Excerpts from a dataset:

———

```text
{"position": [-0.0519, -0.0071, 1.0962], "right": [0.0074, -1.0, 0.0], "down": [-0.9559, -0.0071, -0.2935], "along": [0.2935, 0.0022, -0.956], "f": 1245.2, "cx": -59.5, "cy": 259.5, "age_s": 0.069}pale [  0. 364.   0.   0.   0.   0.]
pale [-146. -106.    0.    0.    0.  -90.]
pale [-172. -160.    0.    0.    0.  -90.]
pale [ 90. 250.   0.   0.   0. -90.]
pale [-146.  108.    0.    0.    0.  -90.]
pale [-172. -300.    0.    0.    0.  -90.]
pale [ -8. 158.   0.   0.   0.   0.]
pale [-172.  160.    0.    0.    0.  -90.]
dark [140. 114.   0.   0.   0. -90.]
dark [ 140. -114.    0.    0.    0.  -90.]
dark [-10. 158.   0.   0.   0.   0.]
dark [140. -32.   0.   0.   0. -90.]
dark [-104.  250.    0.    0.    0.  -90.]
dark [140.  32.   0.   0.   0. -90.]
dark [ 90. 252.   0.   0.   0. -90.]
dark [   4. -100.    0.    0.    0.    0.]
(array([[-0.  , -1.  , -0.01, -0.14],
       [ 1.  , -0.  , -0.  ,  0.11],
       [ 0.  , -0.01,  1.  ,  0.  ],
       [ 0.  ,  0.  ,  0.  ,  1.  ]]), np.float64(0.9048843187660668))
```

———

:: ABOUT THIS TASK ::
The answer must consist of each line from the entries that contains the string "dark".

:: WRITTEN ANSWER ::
dark [140. 114.   0.   0.   0. -90.]
dark [ 140. -114.    0.    0.    0.  -90.]
dark [-10. 158.   0.   0.   0.   0.]
dark [140. -32.   0.   0.   0. -90.]
dark [-104.  250.    0.    0.    0.  -90.]
dark [140.  32.   0.   0.   0. -90.]
dark [ 90. 252.   0.   0.   0. -90.]
dark [   4. -100.    0.    0.    0.    0.]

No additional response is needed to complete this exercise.